Poverty affecting millions of people has resulted in a staggering increase in the use of food banks over the last decade. In 2009/2010, The Trussell Trust provided 40,898 emergency three-day food parcels. By 2020/21, approximately 2.5 million parcels were given out across Britain. As an indicator of how poverty has worsened in the course of the pandemic, the amount of food parcels given out in 2020/21 was over 600 thousand more than the previous year. Nearly a million (980,000) food parcels were given out to children. The Trussell Trust operates nearly 1,300 food banks and a further 1,000 are operated by other organisations.
As working-class living standards collapse and poverty rockets, the ruling Conservatives occupy a parallel universe of Thatcherite triumphalism. When the United Nations special rapporteur on extreme poverty and human rights, Professor Philip Alston, visited the UK in 2018 reporting on the impact of “extreme poverty” on people’s lives, the government belittled him and rubbished his damning findings. In 2013, a report on UK housing by UN Rapporteur Raquel Rolnik was dismissed as “a Marxist diatribe” by Kris Hopkins, the then Tory housing minister.

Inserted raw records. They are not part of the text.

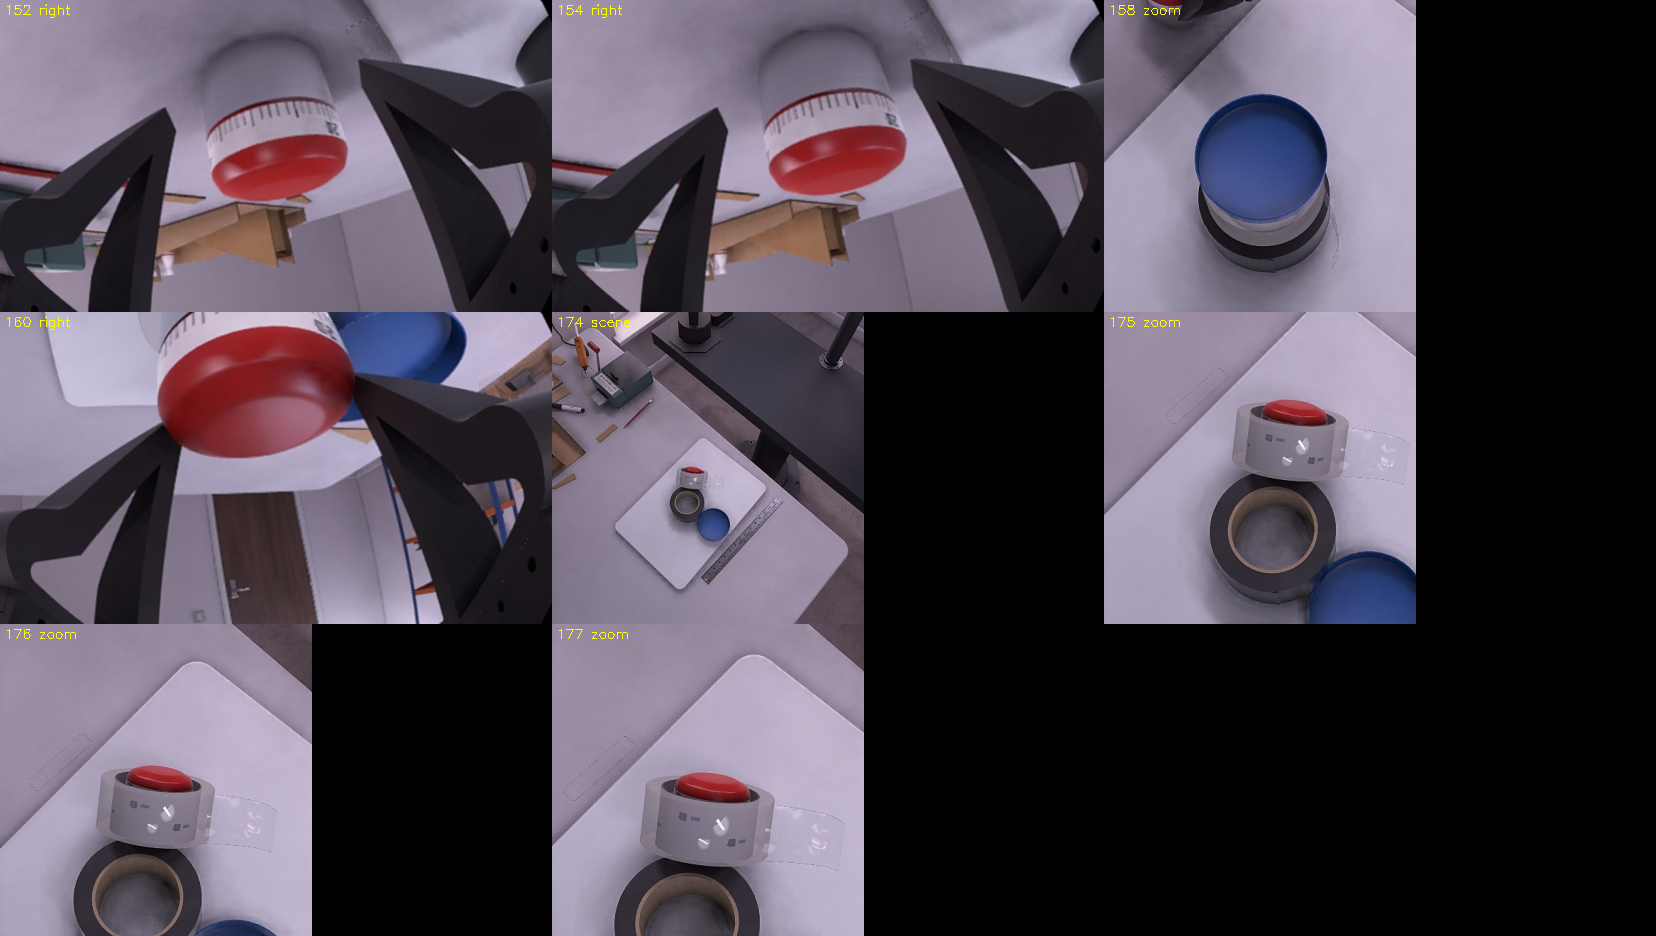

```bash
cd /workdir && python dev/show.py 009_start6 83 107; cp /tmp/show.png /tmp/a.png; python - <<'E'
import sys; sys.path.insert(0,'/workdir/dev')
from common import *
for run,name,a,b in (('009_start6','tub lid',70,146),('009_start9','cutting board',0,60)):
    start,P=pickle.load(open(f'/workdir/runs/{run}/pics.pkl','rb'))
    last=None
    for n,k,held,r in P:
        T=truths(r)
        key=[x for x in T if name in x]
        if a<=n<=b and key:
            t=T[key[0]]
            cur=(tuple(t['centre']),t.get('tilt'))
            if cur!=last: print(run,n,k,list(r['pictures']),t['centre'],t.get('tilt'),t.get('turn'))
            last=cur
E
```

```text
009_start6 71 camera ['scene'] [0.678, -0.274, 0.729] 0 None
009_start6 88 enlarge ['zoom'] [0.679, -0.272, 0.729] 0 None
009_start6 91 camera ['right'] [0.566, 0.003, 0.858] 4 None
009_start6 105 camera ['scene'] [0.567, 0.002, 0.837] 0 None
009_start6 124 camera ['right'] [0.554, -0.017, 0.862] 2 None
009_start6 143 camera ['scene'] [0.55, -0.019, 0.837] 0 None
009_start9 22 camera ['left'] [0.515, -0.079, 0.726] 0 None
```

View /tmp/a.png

On the same day the Childhood Trust released their figures on child poverty, John Penrose MP, chairman of Conservative Policy Forum, wrote in a Daily Telegraph column, “In the past forty years… Britain has pretty much defeated mass unemployment, and improved living standards beyond our parents’ and grandparents’ wildest dreams.” Today, said the Tory minister receiving £81,932 plus expenses a year, the problem is that “We’re stuck down a blind alley, built by the political Left, where poverty is defined as a question of how equal or unequal people’s pay might be.”
Penrose has been this astoundingly corrupt government’s “anti-corruption champion” since it took office. He is married to the multi-millionaire incompetent Baroness Dido Harding, who has been paid £63,000 a year since 2017 for working two days a week as head of NHS Improvement, a role which saw her lead the privatised test-and-trace fiasco.